Sync Center: Slow syncing of offline files on some file servers

This article describes an issue that slows down the progress of offline folder file sync operations by Microsoft Sync Center.

Applies to:   Windows Server 2012 R2
Original KB number:   3046857

Summary

When Microsoft Sync Center syncs offline files, the sync operation may take longer than expected. This behavior occurs when the back-end file server enumerates unsorted directory contents (a list in which the file names are not sorted alphabetically). This affects Microsoft Sync Center performance when it syncs offline files with non-Microsoft file servers.

More information

Microsoft Sync Center compares the local system's directory list against a list of files that it receives from the remote file server. Sync Center does this by making query directory calls against the remote file server through the Server Message Block protocol (CIFS, SMB, SMB2, and SMB3). Microsoft file servers always return query directory results in alphabetical order, sorted by file name. (The underlying NTFS file system maintains sorted lists.)

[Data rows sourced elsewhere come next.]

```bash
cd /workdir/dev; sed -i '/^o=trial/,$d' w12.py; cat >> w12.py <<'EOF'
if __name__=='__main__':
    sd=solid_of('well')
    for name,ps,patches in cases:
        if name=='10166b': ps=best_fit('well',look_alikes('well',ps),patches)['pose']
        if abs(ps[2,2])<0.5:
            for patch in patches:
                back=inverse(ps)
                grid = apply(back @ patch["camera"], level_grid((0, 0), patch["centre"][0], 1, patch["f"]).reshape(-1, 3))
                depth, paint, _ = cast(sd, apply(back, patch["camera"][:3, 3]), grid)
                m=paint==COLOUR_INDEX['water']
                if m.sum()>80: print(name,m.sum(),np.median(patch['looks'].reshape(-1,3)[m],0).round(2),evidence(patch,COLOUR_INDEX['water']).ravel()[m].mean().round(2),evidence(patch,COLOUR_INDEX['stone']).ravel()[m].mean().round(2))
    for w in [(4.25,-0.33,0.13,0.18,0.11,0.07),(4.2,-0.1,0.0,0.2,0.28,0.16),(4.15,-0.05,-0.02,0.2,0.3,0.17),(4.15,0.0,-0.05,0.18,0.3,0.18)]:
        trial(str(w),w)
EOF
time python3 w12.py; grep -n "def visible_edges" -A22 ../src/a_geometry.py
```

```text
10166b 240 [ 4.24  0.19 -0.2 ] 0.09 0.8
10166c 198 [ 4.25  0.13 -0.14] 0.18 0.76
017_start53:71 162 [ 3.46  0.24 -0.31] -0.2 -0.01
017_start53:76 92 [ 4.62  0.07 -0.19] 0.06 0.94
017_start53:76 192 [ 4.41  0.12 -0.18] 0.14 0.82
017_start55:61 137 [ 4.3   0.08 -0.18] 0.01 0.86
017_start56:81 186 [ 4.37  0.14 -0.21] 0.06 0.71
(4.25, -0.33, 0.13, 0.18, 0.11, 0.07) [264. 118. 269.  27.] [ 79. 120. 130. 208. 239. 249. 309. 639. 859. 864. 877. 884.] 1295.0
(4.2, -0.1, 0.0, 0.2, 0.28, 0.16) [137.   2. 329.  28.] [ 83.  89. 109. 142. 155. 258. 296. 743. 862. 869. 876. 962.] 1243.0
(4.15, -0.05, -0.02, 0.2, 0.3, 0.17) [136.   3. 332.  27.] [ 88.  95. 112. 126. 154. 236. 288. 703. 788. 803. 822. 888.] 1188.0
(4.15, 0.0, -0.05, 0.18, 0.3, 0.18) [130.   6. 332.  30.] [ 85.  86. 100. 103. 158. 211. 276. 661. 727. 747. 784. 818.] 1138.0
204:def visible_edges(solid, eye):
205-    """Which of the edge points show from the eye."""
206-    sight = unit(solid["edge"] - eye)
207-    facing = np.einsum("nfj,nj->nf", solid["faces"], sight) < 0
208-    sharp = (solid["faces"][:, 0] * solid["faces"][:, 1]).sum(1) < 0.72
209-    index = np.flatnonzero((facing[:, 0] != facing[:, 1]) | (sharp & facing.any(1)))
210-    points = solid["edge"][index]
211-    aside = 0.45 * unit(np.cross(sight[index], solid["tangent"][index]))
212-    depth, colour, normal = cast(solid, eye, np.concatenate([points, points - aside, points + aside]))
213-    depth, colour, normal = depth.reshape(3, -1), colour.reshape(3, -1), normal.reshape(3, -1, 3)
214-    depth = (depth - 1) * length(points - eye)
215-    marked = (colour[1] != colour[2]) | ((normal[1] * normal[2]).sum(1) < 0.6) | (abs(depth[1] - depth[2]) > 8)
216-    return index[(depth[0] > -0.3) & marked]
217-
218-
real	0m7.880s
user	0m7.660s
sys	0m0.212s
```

Many underlying file systems do not maintain sorted lists. This includes the file systems that are used by most third-party SMB protocol implementers and Microsoft file systems such as FAT32. Therefore, most third-party file servers exhibit performance delays when they sync offline files by using Sync Center.

Note

The SMB protocol does not require query directory results to be sorted.

Just how significantly performance is affected depends on several factors, including the number of files, the length of the file names (both properties affect the total size of the file metadata), and how unsorted the results are. When there are lots of files (hundreds or thousands) with large file names that are profoundly out of order, more directory queries of the local file system and more remote directory queries on the remote file server are required.

You can ease this problem by using smaller folders (either in terms of file count or file name size). It also helps if you can increase the extent to which files are recorded in sorted order on the underlying file system.

The scenario affects performance only. Offline file syncing otherwise occurs successfully and correctly.